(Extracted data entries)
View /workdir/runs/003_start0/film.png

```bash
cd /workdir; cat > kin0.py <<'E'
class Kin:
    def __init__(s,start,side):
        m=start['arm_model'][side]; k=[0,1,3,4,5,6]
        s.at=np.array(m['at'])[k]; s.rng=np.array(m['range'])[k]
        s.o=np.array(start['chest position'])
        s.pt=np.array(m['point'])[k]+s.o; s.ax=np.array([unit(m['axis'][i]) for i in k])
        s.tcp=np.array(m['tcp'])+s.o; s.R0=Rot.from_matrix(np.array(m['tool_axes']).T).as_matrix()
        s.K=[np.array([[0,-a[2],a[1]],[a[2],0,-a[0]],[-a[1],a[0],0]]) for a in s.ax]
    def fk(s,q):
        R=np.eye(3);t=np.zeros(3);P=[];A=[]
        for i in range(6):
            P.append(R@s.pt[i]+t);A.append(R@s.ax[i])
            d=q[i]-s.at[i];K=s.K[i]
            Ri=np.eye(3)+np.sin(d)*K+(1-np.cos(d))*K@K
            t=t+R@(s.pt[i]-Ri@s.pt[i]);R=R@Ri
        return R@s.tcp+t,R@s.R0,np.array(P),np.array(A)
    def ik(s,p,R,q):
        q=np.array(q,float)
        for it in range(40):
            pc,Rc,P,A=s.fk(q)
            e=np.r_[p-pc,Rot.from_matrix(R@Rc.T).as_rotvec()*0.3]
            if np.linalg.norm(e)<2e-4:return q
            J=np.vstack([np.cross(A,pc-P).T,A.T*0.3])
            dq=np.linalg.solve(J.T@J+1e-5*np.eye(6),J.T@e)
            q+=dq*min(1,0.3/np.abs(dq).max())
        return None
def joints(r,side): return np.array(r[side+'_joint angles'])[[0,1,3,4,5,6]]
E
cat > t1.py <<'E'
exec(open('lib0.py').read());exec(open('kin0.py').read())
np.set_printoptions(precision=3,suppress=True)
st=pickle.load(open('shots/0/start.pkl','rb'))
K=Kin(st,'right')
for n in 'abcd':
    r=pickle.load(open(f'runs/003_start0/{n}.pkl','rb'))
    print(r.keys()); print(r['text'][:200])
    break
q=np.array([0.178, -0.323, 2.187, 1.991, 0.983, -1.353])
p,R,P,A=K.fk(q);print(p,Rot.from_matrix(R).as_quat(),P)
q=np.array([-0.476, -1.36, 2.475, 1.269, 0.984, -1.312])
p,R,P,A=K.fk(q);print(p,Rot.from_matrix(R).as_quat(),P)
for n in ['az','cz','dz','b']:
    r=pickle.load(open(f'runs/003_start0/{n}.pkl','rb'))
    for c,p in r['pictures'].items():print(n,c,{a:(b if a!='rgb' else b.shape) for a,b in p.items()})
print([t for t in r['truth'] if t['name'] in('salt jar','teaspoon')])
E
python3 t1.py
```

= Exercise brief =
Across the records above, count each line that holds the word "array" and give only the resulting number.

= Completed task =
10